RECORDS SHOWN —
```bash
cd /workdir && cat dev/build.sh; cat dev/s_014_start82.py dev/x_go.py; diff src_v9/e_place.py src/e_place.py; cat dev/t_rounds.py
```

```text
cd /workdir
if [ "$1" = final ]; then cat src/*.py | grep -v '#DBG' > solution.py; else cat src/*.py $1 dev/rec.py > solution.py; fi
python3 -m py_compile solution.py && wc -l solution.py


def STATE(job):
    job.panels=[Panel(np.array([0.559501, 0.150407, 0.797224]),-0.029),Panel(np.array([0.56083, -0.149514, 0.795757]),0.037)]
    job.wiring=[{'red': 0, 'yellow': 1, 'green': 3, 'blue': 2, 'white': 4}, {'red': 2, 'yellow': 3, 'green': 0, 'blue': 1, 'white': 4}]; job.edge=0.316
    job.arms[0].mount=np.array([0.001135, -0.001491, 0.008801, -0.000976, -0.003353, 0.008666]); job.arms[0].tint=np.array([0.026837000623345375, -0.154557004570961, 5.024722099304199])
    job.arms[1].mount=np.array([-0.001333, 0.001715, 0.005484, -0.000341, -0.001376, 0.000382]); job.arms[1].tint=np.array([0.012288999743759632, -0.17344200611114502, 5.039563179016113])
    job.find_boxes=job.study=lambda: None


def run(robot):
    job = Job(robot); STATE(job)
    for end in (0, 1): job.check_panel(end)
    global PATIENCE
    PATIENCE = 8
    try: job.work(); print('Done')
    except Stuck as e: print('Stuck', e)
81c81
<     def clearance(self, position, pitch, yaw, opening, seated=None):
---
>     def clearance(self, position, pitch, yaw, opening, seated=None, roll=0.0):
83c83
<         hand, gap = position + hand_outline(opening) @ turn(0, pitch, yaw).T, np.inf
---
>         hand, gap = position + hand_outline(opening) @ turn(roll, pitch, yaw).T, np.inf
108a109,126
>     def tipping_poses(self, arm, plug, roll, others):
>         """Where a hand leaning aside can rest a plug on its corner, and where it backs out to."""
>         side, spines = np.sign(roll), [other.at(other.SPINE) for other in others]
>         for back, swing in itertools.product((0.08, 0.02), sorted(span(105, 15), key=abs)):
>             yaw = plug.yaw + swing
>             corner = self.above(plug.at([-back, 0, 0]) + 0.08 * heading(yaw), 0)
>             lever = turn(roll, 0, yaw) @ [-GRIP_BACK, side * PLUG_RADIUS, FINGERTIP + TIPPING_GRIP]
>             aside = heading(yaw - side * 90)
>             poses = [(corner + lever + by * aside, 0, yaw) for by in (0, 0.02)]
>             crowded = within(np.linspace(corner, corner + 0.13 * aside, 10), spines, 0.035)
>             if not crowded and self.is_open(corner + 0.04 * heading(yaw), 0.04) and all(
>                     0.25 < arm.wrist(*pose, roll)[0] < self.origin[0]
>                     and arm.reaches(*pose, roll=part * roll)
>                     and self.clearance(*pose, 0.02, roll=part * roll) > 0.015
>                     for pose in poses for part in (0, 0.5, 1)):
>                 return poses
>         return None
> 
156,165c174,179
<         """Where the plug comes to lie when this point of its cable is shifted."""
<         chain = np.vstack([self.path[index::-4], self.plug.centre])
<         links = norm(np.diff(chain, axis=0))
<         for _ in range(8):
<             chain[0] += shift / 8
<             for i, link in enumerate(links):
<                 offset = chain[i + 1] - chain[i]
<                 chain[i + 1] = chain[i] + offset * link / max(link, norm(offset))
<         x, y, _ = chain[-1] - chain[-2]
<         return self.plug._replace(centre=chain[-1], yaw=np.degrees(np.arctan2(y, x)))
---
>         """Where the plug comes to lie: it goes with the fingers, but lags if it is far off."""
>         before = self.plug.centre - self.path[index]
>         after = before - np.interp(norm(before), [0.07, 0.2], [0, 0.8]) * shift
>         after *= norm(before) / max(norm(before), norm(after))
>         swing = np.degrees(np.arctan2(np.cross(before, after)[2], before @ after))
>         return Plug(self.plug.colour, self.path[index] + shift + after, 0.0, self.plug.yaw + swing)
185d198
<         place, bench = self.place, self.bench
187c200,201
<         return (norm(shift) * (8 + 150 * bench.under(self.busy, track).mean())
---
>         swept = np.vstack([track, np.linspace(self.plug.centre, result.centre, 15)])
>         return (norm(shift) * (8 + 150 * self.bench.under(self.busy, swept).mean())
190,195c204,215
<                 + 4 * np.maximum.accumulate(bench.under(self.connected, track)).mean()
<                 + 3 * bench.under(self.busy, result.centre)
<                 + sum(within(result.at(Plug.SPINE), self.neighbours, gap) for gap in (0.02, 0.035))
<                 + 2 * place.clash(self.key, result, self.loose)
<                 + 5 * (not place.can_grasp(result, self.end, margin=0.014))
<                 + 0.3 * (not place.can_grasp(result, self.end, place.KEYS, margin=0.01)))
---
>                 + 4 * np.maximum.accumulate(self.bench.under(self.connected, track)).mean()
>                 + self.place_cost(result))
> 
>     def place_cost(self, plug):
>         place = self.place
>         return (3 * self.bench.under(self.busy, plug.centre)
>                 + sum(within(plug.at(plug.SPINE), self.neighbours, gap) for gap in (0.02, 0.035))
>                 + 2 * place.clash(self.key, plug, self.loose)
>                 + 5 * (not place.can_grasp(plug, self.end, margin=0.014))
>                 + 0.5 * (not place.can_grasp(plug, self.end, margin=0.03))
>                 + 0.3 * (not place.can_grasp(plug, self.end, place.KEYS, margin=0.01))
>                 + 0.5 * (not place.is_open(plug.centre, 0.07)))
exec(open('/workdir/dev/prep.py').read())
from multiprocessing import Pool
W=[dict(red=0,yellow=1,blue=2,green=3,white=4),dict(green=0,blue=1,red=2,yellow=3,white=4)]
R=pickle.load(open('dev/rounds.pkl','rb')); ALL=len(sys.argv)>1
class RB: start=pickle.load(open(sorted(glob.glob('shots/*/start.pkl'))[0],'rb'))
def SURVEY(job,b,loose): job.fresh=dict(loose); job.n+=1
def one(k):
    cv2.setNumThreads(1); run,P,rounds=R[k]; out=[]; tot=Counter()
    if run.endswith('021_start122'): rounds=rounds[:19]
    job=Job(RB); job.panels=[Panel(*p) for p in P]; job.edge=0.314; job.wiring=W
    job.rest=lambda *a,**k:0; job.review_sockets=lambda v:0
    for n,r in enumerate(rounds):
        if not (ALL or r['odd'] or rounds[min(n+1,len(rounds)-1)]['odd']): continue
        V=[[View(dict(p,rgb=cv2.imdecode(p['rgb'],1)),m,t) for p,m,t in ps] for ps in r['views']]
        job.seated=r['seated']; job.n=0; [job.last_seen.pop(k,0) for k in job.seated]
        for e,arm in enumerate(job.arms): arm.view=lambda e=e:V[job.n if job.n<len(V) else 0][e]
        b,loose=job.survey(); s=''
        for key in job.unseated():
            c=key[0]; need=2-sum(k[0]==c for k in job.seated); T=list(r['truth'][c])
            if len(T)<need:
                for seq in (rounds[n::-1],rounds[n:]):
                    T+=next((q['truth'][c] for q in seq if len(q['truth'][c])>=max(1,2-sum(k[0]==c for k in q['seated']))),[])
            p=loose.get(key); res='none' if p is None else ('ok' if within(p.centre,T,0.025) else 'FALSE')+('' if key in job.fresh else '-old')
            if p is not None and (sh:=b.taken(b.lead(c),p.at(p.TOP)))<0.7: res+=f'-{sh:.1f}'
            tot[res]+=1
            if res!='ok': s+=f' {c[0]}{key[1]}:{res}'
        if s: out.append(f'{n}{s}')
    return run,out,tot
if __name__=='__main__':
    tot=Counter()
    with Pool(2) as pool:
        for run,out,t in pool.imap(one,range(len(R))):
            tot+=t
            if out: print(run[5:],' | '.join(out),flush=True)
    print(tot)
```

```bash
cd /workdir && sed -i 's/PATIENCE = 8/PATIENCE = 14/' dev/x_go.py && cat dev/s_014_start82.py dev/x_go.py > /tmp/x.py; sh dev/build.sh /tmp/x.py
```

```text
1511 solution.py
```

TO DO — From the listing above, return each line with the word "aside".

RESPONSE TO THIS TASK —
>         """Where a hand leaning aside can rest a plug on its corner, and where it backs out to."""
>             aside = heading(yaw - side * 90)
>             poses = [(corner + lever + by * aside, 0, yaw) for by in (0, 0.02)]
>             crowded = within(np.linspace(corner, corner + 0.13 * aside, 10), spines, 0.035)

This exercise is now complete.